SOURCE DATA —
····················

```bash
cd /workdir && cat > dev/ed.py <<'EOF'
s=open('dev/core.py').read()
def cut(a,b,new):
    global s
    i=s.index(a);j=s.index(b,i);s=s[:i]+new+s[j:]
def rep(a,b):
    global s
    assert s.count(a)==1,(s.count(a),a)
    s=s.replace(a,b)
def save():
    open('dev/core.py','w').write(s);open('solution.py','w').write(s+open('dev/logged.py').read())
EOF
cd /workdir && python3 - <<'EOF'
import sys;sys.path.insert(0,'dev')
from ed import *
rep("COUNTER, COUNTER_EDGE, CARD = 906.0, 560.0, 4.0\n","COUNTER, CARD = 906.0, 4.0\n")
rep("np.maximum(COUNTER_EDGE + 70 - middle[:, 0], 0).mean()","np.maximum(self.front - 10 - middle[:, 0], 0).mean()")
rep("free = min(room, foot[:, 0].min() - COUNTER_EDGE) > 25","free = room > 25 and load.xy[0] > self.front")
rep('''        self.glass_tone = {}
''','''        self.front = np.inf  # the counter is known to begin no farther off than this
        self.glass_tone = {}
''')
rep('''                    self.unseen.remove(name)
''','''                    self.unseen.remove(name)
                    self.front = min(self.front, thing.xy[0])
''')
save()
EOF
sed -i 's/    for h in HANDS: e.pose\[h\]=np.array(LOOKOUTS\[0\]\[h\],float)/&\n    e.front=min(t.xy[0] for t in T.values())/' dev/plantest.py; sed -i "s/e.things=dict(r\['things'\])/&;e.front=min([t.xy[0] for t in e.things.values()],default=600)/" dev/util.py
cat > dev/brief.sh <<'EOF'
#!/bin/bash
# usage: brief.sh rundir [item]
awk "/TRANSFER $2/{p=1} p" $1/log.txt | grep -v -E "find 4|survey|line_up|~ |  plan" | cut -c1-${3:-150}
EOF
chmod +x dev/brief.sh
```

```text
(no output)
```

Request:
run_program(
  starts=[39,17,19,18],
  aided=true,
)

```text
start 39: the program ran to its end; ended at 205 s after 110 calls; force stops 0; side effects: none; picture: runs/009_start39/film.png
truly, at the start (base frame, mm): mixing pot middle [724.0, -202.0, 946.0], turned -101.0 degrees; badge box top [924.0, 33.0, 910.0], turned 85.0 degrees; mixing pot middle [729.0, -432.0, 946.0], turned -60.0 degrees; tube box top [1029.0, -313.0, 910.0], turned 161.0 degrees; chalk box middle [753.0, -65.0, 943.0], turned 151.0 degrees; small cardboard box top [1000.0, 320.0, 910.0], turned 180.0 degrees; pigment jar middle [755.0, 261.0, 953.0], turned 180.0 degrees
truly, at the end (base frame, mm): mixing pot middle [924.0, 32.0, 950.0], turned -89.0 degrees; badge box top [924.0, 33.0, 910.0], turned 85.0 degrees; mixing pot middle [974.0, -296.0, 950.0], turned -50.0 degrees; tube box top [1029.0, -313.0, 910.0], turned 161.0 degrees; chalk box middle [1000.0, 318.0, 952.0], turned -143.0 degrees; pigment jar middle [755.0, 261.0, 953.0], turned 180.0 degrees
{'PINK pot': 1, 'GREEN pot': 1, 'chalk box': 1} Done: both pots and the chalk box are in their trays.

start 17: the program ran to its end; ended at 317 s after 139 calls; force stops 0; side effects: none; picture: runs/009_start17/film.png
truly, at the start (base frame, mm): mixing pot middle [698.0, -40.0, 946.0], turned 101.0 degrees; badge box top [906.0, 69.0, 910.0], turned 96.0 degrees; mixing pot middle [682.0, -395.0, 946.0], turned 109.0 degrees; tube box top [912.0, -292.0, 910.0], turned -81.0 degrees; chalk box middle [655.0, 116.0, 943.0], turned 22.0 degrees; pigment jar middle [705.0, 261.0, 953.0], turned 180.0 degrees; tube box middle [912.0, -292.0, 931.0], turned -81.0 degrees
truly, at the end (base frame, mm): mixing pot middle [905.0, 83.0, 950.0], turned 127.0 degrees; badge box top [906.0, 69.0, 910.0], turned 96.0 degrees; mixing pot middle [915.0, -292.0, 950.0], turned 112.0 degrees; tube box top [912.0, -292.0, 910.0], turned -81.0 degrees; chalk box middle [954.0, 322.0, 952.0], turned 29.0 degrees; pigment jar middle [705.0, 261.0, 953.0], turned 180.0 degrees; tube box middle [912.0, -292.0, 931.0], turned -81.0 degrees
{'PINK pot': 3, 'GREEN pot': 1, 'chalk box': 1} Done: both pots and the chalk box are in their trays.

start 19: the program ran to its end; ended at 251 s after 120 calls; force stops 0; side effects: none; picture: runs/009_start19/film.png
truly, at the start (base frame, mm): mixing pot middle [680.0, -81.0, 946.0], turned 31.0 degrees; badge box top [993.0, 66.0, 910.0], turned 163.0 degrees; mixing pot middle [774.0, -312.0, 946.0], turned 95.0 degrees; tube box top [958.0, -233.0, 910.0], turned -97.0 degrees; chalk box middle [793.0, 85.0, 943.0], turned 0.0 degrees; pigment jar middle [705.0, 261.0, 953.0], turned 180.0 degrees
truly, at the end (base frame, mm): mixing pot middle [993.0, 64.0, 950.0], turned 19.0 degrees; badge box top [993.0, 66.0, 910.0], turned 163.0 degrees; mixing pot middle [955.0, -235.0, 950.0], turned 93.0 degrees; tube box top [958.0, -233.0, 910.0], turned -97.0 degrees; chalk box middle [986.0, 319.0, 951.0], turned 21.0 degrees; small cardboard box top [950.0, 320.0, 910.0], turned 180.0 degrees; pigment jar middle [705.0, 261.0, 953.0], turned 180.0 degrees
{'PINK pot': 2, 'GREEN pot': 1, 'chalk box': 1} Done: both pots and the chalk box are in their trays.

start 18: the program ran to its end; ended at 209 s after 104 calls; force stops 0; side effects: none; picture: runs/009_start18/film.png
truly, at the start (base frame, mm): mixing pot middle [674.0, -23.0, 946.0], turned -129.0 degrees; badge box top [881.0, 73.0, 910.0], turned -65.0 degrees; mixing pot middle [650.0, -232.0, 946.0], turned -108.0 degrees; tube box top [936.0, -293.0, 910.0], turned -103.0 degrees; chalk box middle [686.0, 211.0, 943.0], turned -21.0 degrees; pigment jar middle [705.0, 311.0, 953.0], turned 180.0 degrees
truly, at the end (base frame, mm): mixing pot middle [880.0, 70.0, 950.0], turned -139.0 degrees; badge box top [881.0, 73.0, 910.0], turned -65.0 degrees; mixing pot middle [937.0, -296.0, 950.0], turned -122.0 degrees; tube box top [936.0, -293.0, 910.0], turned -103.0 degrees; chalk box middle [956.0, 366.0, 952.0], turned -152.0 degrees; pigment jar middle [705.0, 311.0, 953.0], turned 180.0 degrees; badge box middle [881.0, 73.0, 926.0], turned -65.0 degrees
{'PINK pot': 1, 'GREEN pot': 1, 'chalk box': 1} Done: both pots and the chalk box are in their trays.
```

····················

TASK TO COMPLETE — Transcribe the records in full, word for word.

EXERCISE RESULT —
```bash
cd /workdir && cat > dev/ed.py <<'EOF'
s=open('dev/core.py').read()
def cut(a,b,new):
    global s
    i=s.index(a);j=s.index(b,i);s=s[:i]+new+s[j:]
def rep(a,b):
    global s
    assert s.count(a)==1,(s.count(a),a)
    s=s.replace(a,b)
def save():
    open('dev/core.py','w').write(s);open('solution.py','w').write(s+open('dev/logged.py').read())
EOF
cd /workdir && python3 - <<'EOF'
import sys;sys.path.insert(0,'dev')
from ed import *
rep("COUNTER, COUNTER_EDGE, CARD = 906.0, 560.0, 4.0\n","COUNTER, CARD = 906.0, 4.0\n")
rep("np.maximum(COUNTER_EDGE + 70 - middle[:, 0], 0).mean()","np.maximum(self.front - 10 - middle[:, 0], 0).mean()")
rep("free = min(room, foot[:, 0].min() - COUNTER_EDGE) > 25","free = room > 25 and load.xy[0] > self.front")
rep('''        self.glass_tone = {}
''','''        self.front = np.inf  # the counter is known to begin no farther off than this
        self.glass_tone = {}
''')
rep('''                    self.unseen.remove(name)
''','''                    self.unseen.remove(name)
                    self.front = min(self.front, thing.xy[0])
''')
save()
EOF
sed -i 's/    for h in HANDS: e.pose\[h\]=np.array(LOOKOUTS\[0\]\[h\],float)/&\n    e.front=min(t.xy[0] for t in T.values())/' dev/plantest.py; sed -i "s/e.things=dict(r\['things'\])/&;e.front=min([t.xy[0] for t in e.things.values()],default=600)/" dev/util.py
cat > dev/brief.sh <<'EOF'
#!/bin/bash
# usage: brief.sh rundir [item]
awk "/TRANSFER $2/{p=1} p" $1/log.txt | grep -v -E "find 4|survey|line_up|~ |  plan" | cut -c1-${3:-150}
EOF
chmod +x dev/brief.sh
```

```text
(no output)
```

Request:
run_program(
  starts=[39,17,19,18],
  aided=true,
)

```text
start 39: the program ran to its end; ended at 205 s after 110 calls; force stops 0; side effects: none; picture: runs/009_start39/film.png
truly, at the start (base frame, mm): mixing pot middle [724.0, -202.0, 946.0], turned -101.0 degrees; badge box top [924.0, 33.0, 910.0], turned 85.0 degrees; mixing pot middle [729.0, -432.0, 946.0], turned -60.0 degrees; tube box top [1029.0, -313.0, 910.0], turned 161.0 degrees; chalk box middle [753.0, -65.0, 943.0], turned 151.0 degrees; small cardboard box top [1000.0, 320.0, 910.0], turned 180.0 degrees; pigment jar middle [755.0, 261.0, 953.0], turned 180.0 degrees
truly, at the end (base frame, mm): mixing pot middle [924.0, 32.0, 950.0], turned -89.0 degrees; badge box top [924.0, 33.0, 910.0], turned 85.0 degrees; mixing pot middle [974.0, -296.0, 950.0], turned -50.0 degrees; tube box top [1029.0, -313.0, 910.0], turned 161.0 degrees; chalk box middle [1000.0, 318.0, 952.0], turned -143.0 degrees; pigment jar middle [755.0, 261.0, 953.0], turned 180.0 degrees
{'PINK pot': 1, 'GREEN pot': 1, 'chalk box': 1} Done: both pots and the chalk box are in their trays.

start 17: the program ran to its end; ended at 317 s after 139 calls; force stops 0; side effects: none; picture: runs/009_start17/film.png
truly, at the start (base frame, mm): mixing pot middle [698.0, -40.0, 946.0], turned 101.0 degrees; badge box top [906.0, 69.0, 910.0], turned 96.0 degrees; mixing pot middle [682.0, -395.0, 946.0], turned 109.0 degrees; tube box top [912.0, -292.0, 910.0], turned -81.0 degrees; chalk box middle [655.0, 116.0, 943.0], turned 22.0 degrees; pigment jar middle [705.0, 261.0, 953.0], turned 180.0 degrees; tube box middle [912.0, -292.0, 931.0], turned -81.0 degrees
truly, at the end (base frame, mm): mixing pot middle [905.0, 83.0, 950.0], turned 127.0 degrees; badge box top [906.0, 69.0, 910.0], turned 96.0 degrees; mixing pot middle [915.0, -292.0, 950.0], turned 112.0 degrees; tube box top [912.0, -292.0, 910.0], turned -81.0 degrees; chalk box middle [954.0, 322.0, 952.0], turned 29.0 degrees; pigment jar middle [705.0, 261.0, 953.0], turned 180.0 degrees; tube box middle [912.0, -292.0, 931.0], turned -81.0 degrees
{'PINK pot': 3, 'GREEN pot': 1, 'chalk box': 1} Done: both pots and the chalk box are in their trays.

start 19: the program ran to its end; ended at 251 s after 120 calls; force stops 0; side effects: none; picture: runs/009_start19/film.png
truly, at the start (base frame, mm): mixing pot middle [680.0, -81.0, 946.0], turned 31.0 degrees; badge box top [993.0, 66.0, 910.0], turned 163.0 degrees; mixing pot middle [774.0, -312.0, 946.0], turned 95.0 degrees; tube box top [958.0, -233.0, 910.0], turned -97.0 degrees; chalk box middle [793.0, 85.0, 943.0], turned 0.0 degrees; pigment jar middle [705.0, 261.0, 953.0], turned 180.0 degrees
truly, at the end (base frame, mm): mixing pot middle [993.0, 64.0, 950.0], turned 19.0 degrees; badge box top [993.0, 66.0, 910.0], turned 163.0 degrees; mixing pot middle [955.0, -235.0, 950.0], turned 93.0 degrees; tube box top [958.0, -233.0, 910.0], turned -97.0 degrees; chalk box middle [986.0, 319.0, 951.0], turned 21.0 degrees; small cardboard box top [950.0, 320.0, 910.0], turned 180.0 degrees; pigment jar middle [705.0, 261.0, 953.0], turned 180.0 degrees
{'PINK pot': 2, 'GREEN pot': 1, 'chalk box': 1} Done: both pots and the chalk box are in their trays.

start 18: the program ran to its end; ended at 209 s after 104 calls; force stops 0; side effects: none; picture: runs/009_start18/film.png
truly, at the start (base frame, mm): mixing pot middle [674.0, -23.0, 946.0], turned -129.0 degrees; badge box top [881.0, 73.0, 910.0], turned -65.0 degrees; mixing pot middle [650.0, -232.0, 946.0], turned -108.0 degrees; tube box top [936.0, -293.0, 910.0], turned -103.0 degrees; chalk box middle [686.0, 211.0, 943.0], turned -21.0 degrees; pigment jar middle [705.0, 311.0, 953.0], turned 180.0 degrees
truly, at the end (base frame, mm): mixing pot middle [880.0, 70.0, 950.0], turned -139.0 degrees; badge box top [881.0, 73.0, 910.0], turned -65.0 degrees; mixing pot middle [937.0, -296.0, 950.0], turned -122.0 degrees; tube box top [936.0, -293.0, 910.0], turned -103.0 degrees; chalk box middle [956.0, 366.0, 952.0], turned -152.0 degrees; pigment jar middle [705.0, 311.0, 953.0], turned 180.0 degrees; badge box middle [881.0, 73.0, 926.0], turned -65.0 degrees
{'PINK pot': 1, 'GREEN pot': 1, 'chalk box': 1} Done: both pots and the chalk box are in their trays.
```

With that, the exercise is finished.